Es mag schon sein, dass das Kristallsuchen bei mir eine wichtige Rolle gespielt hat. Die alpine Geometrie, die Sie erwähnen, macht das vielleicht klarer. Ich wurde schon immer von Bergen beeindruckt, die in ihren Linien und in ihrer Ausstrahlung etwas Besonderes haben. Und da ist etwa der K2 der größte Kristall, den es auf der Welt gibt. Ein anderes Beispiel ist die Direttissima durch die Königswand. Es gibt aber auch Beispiele dafür aus meinem fotografischen Schaffen, die nicht unbedingt etwas mit der Kletterei zu tun haben. Hier sei der Blick aus der Nordwand des Mont Blanc de Cheilon erwähnt, der mich fantastische Schattenzeichnungen auf dem Gletscherboden tief unter mir erleben hat lassen, die ohne weiters aus de Saint-Exupérys „Der kleine Prinz“ stammen könnten. So spielt eben auch die Phantasie herein in das was einen da lockt, nicht nur die Schwierigkeit.

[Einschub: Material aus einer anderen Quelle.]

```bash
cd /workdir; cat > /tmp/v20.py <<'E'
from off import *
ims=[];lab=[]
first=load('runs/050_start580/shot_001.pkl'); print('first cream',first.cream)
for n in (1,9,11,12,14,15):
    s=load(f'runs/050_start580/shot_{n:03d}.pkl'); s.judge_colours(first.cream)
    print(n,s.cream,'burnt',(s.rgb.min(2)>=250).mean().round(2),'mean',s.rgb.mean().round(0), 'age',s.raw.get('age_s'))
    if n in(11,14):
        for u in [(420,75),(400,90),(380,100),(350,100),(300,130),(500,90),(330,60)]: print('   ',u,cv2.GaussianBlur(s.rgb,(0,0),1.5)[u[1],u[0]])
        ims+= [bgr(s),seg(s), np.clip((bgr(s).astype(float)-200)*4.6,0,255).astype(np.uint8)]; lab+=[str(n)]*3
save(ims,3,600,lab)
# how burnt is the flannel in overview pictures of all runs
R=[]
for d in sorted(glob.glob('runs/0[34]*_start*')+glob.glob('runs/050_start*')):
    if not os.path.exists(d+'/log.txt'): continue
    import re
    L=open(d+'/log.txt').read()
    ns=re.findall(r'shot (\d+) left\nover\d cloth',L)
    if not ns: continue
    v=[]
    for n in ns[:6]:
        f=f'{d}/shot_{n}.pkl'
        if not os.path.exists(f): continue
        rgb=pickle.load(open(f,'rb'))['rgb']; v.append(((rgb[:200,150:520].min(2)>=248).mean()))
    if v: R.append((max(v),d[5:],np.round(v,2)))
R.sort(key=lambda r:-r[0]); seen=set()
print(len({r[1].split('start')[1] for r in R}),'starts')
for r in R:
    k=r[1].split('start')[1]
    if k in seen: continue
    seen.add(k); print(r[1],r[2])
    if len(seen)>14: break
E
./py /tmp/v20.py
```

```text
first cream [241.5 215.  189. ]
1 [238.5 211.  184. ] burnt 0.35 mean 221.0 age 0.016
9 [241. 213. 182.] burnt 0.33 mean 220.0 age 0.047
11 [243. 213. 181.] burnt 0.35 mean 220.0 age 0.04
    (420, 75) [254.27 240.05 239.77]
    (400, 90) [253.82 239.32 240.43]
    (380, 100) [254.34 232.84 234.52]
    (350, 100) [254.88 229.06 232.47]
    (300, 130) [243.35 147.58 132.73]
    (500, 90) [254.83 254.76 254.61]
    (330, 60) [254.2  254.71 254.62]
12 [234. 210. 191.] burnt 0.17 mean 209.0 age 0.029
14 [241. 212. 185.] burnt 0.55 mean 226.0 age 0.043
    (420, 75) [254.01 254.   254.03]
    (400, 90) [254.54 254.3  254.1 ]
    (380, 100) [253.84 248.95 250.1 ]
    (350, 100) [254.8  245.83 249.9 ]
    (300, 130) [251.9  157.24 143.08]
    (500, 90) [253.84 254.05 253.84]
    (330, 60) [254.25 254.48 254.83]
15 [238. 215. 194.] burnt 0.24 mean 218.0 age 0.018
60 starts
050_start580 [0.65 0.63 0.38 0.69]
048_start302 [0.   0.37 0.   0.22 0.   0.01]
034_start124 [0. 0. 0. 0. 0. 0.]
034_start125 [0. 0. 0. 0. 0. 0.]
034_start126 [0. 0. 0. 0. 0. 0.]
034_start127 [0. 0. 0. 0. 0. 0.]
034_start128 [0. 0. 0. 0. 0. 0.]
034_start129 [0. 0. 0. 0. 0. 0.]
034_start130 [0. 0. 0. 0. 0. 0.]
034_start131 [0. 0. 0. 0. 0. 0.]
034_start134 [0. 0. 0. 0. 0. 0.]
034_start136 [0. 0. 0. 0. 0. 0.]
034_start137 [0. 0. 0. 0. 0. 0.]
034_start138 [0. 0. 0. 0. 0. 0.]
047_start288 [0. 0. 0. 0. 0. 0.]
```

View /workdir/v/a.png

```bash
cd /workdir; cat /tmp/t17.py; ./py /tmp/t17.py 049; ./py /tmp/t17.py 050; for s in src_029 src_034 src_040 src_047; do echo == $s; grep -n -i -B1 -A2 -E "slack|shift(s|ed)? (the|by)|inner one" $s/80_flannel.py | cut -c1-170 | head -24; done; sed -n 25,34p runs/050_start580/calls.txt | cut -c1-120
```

Traf diese Kombination auch auf Hermann Buhl zu, den Sie öfter als Ihren Bergvater bezeichnet haben?
Das weiß ich nicht so genau, bei ihm war es jedenfalls auch dieser Antrieb etwas Neues in die Welt zu stellen, auch in die Welt der Berge. Er war der Schöpfer des Westalpen-Stils, den wir dann gemeinsam bei der Österreichischen Karakorum-Expedition 1957 in die Wirklichkeit umgesetzt haben. Bei der Besteigung des Broad Peak (8051 m) zusammen mit Marcus Schmuck und Fritz Wintersteller verzichteten wir auf Hochträger und Sauerstoffgeräte. An der Chogolisa (7654 m) wendeten Buhl und ich bereits einen leichtgewichtigeren Westalpen-Stil mit einem einzigen wandernden Hochlager an, den man heutzutage als reinen Alpin-Stil bezeichnen würde.
Diesen Stil griffen Reinhold Messner und Peter Habeler dann 1975 erstmals an einem 8000er wieder auf, nämlich am Gasherbrum 1 (8080m; auch Hidden Peak genannt; Anm.). Messner berief sich dabei in einem seiner Bücher auf uns, was sonst leider eher weniger bekannt ist.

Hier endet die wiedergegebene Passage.